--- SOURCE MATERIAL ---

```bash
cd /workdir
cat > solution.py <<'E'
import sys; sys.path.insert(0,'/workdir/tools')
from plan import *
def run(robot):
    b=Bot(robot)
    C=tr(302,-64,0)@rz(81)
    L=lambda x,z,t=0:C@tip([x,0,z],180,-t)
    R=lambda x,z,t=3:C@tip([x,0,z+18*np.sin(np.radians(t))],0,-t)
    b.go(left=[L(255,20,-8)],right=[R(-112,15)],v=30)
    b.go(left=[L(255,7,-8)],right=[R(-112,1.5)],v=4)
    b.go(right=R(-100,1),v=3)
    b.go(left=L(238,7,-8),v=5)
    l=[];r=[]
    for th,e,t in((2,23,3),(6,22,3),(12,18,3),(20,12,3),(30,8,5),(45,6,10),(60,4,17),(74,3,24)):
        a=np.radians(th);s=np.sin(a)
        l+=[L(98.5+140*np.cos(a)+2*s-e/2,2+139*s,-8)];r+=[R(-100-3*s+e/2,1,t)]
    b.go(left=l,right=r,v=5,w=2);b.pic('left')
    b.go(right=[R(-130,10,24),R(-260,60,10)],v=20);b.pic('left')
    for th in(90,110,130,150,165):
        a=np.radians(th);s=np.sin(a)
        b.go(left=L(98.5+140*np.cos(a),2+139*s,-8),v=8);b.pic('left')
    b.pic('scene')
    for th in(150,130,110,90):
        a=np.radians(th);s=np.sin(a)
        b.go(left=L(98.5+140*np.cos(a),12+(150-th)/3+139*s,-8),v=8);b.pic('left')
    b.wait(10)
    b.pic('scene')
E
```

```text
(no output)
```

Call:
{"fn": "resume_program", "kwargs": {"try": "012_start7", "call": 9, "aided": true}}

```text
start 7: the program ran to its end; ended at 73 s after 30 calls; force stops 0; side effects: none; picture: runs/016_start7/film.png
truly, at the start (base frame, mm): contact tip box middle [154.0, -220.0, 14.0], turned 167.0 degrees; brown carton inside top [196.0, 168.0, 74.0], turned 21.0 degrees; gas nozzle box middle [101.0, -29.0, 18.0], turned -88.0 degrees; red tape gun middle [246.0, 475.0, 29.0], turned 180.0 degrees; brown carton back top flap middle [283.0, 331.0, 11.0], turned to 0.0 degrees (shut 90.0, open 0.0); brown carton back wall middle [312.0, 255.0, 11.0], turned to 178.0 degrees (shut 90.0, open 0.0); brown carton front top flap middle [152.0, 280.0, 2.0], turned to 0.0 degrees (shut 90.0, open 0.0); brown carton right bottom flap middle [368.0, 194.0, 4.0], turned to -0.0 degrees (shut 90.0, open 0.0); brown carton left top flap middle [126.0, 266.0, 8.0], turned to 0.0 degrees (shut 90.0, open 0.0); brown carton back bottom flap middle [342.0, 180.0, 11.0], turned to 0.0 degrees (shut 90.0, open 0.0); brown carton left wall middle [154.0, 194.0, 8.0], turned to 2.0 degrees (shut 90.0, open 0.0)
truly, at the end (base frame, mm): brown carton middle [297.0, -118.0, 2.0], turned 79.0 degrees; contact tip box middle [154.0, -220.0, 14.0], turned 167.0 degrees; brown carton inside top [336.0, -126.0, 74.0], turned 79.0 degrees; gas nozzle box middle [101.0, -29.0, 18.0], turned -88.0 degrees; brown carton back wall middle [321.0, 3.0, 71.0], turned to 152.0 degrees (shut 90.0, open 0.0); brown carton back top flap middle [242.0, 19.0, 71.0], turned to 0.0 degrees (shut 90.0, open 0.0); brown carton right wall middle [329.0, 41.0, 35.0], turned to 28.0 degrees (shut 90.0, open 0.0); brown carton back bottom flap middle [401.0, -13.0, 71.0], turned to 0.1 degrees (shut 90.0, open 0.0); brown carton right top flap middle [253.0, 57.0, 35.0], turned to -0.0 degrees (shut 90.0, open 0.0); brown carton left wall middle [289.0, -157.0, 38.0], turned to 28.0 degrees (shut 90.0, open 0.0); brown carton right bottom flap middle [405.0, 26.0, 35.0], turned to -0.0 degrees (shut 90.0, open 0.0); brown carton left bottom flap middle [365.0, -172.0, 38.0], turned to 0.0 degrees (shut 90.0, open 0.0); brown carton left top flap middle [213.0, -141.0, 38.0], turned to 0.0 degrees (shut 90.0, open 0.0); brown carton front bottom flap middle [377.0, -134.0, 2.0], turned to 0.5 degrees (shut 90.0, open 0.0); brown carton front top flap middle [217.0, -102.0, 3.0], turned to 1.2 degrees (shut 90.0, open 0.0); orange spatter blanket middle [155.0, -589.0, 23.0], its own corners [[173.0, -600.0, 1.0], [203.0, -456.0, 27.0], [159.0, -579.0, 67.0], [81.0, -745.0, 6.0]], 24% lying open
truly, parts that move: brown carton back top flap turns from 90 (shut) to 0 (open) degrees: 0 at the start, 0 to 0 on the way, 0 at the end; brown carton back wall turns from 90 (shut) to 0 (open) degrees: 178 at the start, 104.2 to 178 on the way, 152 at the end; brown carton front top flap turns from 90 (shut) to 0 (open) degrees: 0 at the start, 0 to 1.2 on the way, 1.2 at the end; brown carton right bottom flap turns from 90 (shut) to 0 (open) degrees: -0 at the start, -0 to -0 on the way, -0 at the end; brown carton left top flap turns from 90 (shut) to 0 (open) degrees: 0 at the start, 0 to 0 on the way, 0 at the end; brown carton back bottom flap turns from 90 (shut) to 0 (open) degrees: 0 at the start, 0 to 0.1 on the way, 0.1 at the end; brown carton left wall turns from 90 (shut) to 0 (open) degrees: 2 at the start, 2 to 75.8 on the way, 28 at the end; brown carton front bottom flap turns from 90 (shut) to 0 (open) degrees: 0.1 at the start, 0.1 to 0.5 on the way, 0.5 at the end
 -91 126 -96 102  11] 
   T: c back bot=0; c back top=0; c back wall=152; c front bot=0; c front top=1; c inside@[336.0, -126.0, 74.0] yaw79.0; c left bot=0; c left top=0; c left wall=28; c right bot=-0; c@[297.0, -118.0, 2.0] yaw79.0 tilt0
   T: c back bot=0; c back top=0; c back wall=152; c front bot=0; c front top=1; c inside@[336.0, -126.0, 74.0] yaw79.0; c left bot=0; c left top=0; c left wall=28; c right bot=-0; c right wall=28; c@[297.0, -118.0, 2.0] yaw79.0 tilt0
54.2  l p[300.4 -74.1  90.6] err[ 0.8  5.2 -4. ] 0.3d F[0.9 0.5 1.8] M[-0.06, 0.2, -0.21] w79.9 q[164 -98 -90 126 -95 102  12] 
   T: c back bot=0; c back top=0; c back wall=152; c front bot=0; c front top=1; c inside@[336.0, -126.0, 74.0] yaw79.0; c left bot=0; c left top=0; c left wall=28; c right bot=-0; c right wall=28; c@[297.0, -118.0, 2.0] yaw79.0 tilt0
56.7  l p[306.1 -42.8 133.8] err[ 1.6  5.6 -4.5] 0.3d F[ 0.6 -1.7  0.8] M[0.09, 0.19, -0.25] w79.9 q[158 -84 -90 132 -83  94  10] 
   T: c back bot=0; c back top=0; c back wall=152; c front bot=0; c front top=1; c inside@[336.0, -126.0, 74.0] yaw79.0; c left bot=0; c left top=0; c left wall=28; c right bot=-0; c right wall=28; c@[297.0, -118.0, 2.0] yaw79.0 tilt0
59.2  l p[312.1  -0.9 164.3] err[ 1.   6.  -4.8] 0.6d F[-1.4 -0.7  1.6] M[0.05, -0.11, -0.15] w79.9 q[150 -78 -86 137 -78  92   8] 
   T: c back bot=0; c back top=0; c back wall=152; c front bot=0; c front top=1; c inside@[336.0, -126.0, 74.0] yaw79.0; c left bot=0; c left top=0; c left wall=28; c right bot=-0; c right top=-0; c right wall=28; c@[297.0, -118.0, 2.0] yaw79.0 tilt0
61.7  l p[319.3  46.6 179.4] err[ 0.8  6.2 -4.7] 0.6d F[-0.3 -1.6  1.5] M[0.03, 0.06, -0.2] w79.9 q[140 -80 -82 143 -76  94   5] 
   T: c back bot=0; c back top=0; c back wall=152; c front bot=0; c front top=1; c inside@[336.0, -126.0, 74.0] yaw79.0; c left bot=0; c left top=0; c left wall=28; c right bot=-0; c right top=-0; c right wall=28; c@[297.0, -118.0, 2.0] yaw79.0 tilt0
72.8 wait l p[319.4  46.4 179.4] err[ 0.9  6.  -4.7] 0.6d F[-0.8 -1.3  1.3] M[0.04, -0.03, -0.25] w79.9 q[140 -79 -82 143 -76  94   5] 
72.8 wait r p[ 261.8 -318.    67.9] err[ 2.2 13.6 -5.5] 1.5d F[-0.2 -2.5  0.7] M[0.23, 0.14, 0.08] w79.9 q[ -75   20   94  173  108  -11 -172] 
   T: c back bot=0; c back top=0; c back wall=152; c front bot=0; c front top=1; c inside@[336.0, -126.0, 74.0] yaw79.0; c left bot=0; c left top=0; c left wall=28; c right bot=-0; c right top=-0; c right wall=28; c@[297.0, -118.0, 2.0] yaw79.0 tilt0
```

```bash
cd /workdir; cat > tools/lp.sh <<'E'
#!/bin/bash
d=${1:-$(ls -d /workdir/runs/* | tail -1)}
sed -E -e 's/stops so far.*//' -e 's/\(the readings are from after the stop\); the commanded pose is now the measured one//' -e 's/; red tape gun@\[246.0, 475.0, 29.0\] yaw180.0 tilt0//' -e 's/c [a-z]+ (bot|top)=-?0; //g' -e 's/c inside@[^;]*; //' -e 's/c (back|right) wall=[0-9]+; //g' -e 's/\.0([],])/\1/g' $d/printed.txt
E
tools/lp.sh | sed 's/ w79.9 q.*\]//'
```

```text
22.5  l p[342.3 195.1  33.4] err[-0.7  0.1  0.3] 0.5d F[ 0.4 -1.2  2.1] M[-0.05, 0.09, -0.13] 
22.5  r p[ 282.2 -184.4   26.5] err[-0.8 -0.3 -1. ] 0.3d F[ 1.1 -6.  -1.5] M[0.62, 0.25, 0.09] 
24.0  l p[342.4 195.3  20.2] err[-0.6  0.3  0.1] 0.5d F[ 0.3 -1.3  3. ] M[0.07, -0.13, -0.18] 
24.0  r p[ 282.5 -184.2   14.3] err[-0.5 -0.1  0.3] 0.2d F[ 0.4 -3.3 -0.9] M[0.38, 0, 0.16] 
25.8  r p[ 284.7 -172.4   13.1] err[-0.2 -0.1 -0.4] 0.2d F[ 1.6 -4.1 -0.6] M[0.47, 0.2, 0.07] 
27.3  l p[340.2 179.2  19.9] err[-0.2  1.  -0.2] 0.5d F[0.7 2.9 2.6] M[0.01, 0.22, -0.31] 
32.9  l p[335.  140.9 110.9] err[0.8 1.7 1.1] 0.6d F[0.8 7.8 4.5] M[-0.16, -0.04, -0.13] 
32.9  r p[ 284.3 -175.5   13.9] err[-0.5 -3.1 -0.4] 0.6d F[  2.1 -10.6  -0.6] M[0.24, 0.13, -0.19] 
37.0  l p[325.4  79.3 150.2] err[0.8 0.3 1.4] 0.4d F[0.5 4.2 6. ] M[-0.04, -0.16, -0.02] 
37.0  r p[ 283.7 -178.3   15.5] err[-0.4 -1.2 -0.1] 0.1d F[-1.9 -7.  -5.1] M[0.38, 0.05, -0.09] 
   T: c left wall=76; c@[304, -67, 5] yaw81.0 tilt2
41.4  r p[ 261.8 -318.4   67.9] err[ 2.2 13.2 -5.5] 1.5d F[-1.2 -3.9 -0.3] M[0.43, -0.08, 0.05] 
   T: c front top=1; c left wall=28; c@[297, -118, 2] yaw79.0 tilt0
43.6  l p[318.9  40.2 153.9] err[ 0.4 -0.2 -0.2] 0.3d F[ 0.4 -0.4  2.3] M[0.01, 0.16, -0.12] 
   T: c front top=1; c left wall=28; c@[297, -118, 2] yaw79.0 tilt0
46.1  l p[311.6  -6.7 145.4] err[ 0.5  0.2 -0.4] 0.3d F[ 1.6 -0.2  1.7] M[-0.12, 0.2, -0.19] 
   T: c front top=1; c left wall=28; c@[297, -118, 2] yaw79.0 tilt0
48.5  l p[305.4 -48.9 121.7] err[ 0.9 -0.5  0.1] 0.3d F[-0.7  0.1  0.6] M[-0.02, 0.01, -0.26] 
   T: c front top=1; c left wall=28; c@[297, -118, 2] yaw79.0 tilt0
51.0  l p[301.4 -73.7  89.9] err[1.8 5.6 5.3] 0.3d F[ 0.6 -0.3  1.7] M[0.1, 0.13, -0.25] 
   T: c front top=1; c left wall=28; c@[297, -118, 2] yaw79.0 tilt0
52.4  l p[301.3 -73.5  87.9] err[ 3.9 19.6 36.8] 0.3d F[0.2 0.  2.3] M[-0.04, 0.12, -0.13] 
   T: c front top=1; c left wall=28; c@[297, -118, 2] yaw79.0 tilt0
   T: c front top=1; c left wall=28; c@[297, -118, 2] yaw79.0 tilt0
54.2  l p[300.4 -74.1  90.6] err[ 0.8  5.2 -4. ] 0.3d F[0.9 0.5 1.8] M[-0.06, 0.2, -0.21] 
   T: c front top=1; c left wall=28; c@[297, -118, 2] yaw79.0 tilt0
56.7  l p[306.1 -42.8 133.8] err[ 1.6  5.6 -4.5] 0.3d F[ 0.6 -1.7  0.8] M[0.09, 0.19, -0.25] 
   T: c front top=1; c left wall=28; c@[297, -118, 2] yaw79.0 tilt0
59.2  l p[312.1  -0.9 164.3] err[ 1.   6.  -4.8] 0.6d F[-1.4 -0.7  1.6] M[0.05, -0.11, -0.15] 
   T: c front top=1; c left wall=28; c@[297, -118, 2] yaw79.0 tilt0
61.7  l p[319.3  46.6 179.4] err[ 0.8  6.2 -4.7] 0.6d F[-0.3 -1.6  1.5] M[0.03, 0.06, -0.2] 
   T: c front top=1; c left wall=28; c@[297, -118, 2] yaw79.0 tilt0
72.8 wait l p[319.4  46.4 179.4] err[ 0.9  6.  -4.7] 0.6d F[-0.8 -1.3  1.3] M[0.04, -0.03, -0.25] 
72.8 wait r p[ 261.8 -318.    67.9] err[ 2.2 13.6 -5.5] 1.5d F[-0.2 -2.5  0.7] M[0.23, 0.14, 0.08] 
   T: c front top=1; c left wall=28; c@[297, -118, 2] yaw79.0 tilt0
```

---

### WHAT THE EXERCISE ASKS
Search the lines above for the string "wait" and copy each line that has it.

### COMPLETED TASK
    b.wait(10)
72.8 wait l p[319.4  46.4 179.4] err[ 0.9  6.  -4.7] 0.6d F[-0.8 -1.3  1.3] M[0.04, -0.03, -0.25] w79.9 q[140 -79 -82 143 -76  94   5] 
72.8 wait r p[ 261.8 -318.    67.9] err[ 2.2 13.6 -5.5] 1.5d F[-0.2 -2.5  0.7] M[0.23, 0.14, 0.08] w79.9 q[ -75   20   94  173  108  -11 -172] 
72.8 wait l p[319.4  46.4 179.4] err[ 0.9  6.  -4.7] 0.6d F[-0.8 -1.3  1.3] M[0.04, -0.03, -0.25] 
72.8 wait r p[ 261.8 -318.    67.9] err[ 2.2 13.6 -5.5] 1.5d F[-0.2 -2.5  0.7] M[0.23, 0.14, 0.08] 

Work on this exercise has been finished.